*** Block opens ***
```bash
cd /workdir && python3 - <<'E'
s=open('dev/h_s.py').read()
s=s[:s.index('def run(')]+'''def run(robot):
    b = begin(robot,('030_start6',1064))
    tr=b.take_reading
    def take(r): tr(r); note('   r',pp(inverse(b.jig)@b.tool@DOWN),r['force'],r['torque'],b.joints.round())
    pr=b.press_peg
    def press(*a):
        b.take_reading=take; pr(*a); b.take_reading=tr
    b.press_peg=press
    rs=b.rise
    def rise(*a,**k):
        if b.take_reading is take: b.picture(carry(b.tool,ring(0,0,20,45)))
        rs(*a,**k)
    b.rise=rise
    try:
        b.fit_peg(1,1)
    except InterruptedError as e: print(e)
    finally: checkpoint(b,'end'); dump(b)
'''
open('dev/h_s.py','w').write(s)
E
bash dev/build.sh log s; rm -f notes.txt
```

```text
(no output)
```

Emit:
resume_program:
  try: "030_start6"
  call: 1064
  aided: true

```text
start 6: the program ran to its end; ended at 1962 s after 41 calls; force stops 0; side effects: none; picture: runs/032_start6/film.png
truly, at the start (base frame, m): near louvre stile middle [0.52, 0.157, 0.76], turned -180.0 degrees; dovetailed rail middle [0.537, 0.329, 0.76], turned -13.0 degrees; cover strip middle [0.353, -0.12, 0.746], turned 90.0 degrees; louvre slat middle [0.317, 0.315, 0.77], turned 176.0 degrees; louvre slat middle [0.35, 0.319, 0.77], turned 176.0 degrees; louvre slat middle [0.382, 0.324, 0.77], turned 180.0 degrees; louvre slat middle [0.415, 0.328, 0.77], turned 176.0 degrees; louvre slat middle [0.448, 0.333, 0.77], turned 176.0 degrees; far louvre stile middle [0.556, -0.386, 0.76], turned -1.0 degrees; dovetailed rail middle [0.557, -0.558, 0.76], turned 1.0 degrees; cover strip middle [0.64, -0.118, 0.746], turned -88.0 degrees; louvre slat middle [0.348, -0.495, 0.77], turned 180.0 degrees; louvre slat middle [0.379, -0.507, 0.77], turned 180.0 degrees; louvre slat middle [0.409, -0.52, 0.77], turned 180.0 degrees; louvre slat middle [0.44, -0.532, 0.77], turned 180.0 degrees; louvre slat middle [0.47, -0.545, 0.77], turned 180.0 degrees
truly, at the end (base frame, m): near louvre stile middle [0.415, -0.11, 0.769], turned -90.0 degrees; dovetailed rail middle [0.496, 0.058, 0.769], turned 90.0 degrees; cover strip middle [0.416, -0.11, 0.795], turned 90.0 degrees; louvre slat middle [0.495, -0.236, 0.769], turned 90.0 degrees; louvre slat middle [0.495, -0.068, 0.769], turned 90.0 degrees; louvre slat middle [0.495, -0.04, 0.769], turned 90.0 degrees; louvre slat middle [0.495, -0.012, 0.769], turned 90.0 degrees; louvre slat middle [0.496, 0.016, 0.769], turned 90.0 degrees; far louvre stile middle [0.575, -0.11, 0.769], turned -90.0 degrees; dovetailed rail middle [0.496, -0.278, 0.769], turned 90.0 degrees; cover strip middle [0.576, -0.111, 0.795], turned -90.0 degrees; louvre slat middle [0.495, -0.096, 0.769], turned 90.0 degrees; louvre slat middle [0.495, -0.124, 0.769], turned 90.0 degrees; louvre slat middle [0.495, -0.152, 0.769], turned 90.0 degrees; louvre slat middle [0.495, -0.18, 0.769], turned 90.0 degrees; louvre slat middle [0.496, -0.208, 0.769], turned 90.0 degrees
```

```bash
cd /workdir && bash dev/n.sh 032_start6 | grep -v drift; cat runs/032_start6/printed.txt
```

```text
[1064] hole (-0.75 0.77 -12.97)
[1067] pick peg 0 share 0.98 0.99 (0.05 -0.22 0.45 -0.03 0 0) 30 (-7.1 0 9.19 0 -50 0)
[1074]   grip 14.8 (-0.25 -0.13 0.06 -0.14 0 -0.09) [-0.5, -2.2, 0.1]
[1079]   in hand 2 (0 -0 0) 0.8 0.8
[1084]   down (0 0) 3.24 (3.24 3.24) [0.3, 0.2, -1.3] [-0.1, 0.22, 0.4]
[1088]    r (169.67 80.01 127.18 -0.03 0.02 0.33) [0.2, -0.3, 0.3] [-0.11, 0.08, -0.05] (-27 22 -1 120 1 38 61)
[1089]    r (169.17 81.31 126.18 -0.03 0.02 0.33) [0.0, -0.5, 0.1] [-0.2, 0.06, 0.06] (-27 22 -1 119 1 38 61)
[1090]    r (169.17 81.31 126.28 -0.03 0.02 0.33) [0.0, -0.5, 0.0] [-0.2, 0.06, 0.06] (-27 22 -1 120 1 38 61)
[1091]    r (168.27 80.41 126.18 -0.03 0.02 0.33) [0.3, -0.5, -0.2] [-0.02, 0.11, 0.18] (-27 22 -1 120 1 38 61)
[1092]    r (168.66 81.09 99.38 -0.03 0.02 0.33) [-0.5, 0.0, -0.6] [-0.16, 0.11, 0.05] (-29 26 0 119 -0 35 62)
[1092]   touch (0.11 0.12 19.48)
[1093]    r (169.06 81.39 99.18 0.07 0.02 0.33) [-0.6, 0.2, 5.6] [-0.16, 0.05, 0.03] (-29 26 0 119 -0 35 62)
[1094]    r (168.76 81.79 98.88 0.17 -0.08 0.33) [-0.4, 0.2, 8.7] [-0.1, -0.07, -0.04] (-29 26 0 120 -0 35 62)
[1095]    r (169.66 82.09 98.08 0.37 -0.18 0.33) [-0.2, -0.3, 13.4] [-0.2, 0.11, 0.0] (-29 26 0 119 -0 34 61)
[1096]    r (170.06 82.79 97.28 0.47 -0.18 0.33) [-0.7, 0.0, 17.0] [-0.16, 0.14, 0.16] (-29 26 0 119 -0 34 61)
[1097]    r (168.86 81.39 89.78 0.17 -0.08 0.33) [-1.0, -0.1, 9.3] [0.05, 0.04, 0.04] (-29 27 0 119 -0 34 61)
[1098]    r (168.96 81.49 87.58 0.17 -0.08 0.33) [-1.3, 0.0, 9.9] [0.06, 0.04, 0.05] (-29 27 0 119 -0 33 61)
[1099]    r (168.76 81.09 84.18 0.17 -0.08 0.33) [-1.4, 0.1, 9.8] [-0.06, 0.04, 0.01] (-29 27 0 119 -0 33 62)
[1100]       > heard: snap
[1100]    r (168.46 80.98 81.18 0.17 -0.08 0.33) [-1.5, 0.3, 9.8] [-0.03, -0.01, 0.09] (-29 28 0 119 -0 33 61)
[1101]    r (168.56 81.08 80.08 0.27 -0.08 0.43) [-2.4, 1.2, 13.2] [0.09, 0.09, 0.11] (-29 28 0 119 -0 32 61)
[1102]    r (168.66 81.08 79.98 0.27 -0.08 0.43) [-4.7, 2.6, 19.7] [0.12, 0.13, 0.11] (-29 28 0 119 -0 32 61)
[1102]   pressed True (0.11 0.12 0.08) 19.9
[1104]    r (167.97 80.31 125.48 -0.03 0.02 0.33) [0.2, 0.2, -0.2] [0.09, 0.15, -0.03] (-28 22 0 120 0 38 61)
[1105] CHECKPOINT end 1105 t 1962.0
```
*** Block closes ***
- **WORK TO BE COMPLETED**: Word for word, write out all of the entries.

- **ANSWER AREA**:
```bash
cd /workdir && python3 - <<'E'
s=open('dev/h_s.py').read()
s=s[:s.index('def run(')]+'''def run(robot):
    b = begin(robot,('030_start6',1064))
    tr=b.take_reading
    def take(r): tr(r); note('   r',pp(inverse(b.jig)@b.tool@DOWN),r['force'],r['torque'],b.joints.round())
    pr=b.press_peg
    def press(*a):
        b.take_reading=take; pr(*a); b.take_reading=tr
    b.press_peg=press
    rs=b.rise
    def rise(*a,**k):
        if b.take_reading is take: b.picture(carry(b.tool,ring(0,0,20,45)))
        rs(*a,**k)
    b.rise=rise
    try:
        b.fit_peg(1,1)
    except InterruptedError as e: print(e)
    finally: checkpoint(b,'end'); dump(b)
'''
open('dev/h_s.py','w').write(s)
E
bash dev/build.sh log s; rm -f notes.txt
```

```text
(no output)
```

Emit:
resume_program:
  try: "030_start6"
  call: 1064
  aided: true

```text
start 6: the program ran to its end; ended at 1962 s after 41 calls; force stops 0; side effects: none; picture: runs/032_start6/film.png
truly, at the start (base frame, m): near louvre stile middle [0.52, 0.157, 0.76], turned -180.0 degrees; dovetailed rail middle [0.537, 0.329, 0.76], turned -13.0 degrees; cover strip middle [0.353, -0.12, 0.746], turned 90.0 degrees; louvre slat middle [0.317, 0.315, 0.77], turned 176.0 degrees; louvre slat middle [0.35, 0.319, 0.77], turned 176.0 degrees; louvre slat middle [0.382, 0.324, 0.77], turned 180.0 degrees; louvre slat middle [0.415, 0.328, 0.77], turned 176.0 degrees; louvre slat middle [0.448, 0.333, 0.77], turned 176.0 degrees; far louvre stile middle [0.556, -0.386, 0.76], turned -1.0 degrees; dovetailed rail middle [0.557, -0.558, 0.76], turned 1.0 degrees; cover strip middle [0.64, -0.118, 0.746], turned -88.0 degrees; louvre slat middle [0.348, -0.495, 0.77], turned 180.0 degrees; louvre slat middle [0.379, -0.507, 0.77], turned 180.0 degrees; louvre slat middle [0.409, -0.52, 0.77], turned 180.0 degrees; louvre slat middle [0.44, -0.532, 0.77], turned 180.0 degrees; louvre slat middle [0.47, -0.545, 0.77], turned 180.0 degrees
truly, at the end (base frame, m): near louvre stile middle [0.415, -0.11, 0.769], turned -90.0 degrees; dovetailed rail middle [0.496, 0.058, 0.769], turned 90.0 degrees; cover strip middle [0.416, -0.11, 0.795], turned 90.0 degrees; louvre slat middle [0.495, -0.236, 0.769], turned 90.0 degrees; louvre slat middle [0.495, -0.068, 0.769], turned 90.0 degrees; louvre slat middle [0.495, -0.04, 0.769], turned 90.0 degrees; louvre slat middle [0.495, -0.012, 0.769], turned 90.0 degrees; louvre slat middle [0.496, 0.016, 0.769], turned 90.0 degrees; far louvre stile middle [0.575, -0.11, 0.769], turned -90.0 degrees; dovetailed rail middle [0.496, -0.278, 0.769], turned 90.0 degrees; cover strip middle [0.576, -0.111, 0.795], turned -90.0 degrees; louvre slat middle [0.495, -0.096, 0.769], turned 90.0 degrees; louvre slat middle [0.495, -0.124, 0.769], turned 90.0 degrees; louvre slat middle [0.495, -0.152, 0.769], turned 90.0 degrees; louvre slat middle [0.495, -0.18, 0.769], turned 90.0 degrees; louvre slat middle [0.496, -0.208, 0.769], turned 90.0 degrees
```

```bash
cd /workdir && bash dev/n.sh 032_start6 | grep -v drift; cat runs/032_start6/printed.txt
```

```text
[1064] hole (-0.75 0.77 -12.97)
[1067] pick peg 0 share 0.98 0.99 (0.05 -0.22 0.45 -0.03 0 0) 30 (-7.1 0 9.19 0 -50 0)
[1074]   grip 14.8 (-0.25 -0.13 0.06 -0.14 0 -0.09) [-0.5, -2.2, 0.1]
[1079]   in hand 2 (0 -0 0) 0.8 0.8
[1084]   down (0 0) 3.24 (3.24 3.24) [0.3, 0.2, -1.3] [-0.1, 0.22, 0.4]
[1088]    r (169.67 80.01 127.18 -0.03 0.02 0.33) [0.2, -0.3, 0.3] [-0.11, 0.08, -0.05] (-27 22 -1 120 1 38 61)
[1089]    r (169.17 81.31 126.18 -0.03 0.02 0.33) [0.0, -0.5, 0.1] [-0.2, 0.06, 0.06] (-27 22 -1 119 1 38 61)
[1090]    r (169.17 81.31 126.28 -0.03 0.02 0.33) [0.0, -0.5, 0.0] [-0.2, 0.06, 0.06] (-27 22 -1 120 1 38 61)
[1091]    r (168.27 80.41 126.18 -0.03 0.02 0.33) [0.3, -0.5, -0.2] [-0.02, 0.11, 0.18] (-27 22 -1 120 1 38 61)
[1092]    r (168.66 81.09 99.38 -0.03 0.02 0.33) [-0.5, 0.0, -0.6] [-0.16, 0.11, 0.05] (-29 26 0 119 -0 35 62)
[1092]   touch (0.11 0.12 19.48)
[1093]    r (169.06 81.39 99.18 0.07 0.02 0.33) [-0.6, 0.2, 5.6] [-0.16, 0.05, 0.03] (-29 26 0 119 -0 35 62)
[1094]    r (168.76 81.79 98.88 0.17 -0.08 0.33) [-0.4, 0.2, 8.7] [-0.1, -0.07, -0.04] (-29 26 0 120 -0 35 62)
[1095]    r (169.66 82.09 98.08 0.37 -0.18 0.33) [-0.2, -0.3, 13.4] [-0.2, 0.11, 0.0] (-29 26 0 119 -0 34 61)
[1096]    r (170.06 82.79 97.28 0.47 -0.18 0.33) [-0.7, 0.0, 17.0] [-0.16, 0.14, 0.16] (-29 26 0 119 -0 34 61)
[1097]    r (168.86 81.39 89.78 0.17 -0.08 0.33) [-1.0, -0.1, 9.3] [0.05, 0.04, 0.04] (-29 27 0 119 -0 34 61)
[1098]    r (168.96 81.49 87.58 0.17 -0.08 0.33) [-1.3, 0.0, 9.9] [0.06, 0.04, 0.05] (-29 27 0 119 -0 33 61)
[1099]    r (168.76 81.09 84.18 0.17 -0.08 0.33) [-1.4, 0.1, 9.8] [-0.06, 0.04, 0.01] (-29 27 0 119 -0 33 62)
[1100]       > heard: snap
[1100]    r (168.46 80.98 81.18 0.17 -0.08 0.33) [-1.5, 0.3, 9.8] [-0.03, -0.01, 0.09] (-29 28 0 119 -0 33 61)
[1101]    r (168.56 81.08 80.08 0.27 -0.08 0.43) [-2.4, 1.2, 13.2] [0.09, 0.09, 0.11] (-29 28 0 119 -0 32 61)
[1102]    r (168.66 81.08 79.98 0.27 -0.08 0.43) [-4.7, 2.6, 19.7] [0.12, 0.13, 0.11] (-29 28 0 119 -0 32 61)
[1102]   pressed True (0.11 0.12 0.08) 19.9
[1104]    r (167.97 80.31 125.48 -0.03 0.02 0.33) [0.2, 0.2, -0.2] [0.09, 0.15, -0.03] (-28 22 0 120 0 38 61)
[1105] CHECKPOINT end 1105 t 1962.0
```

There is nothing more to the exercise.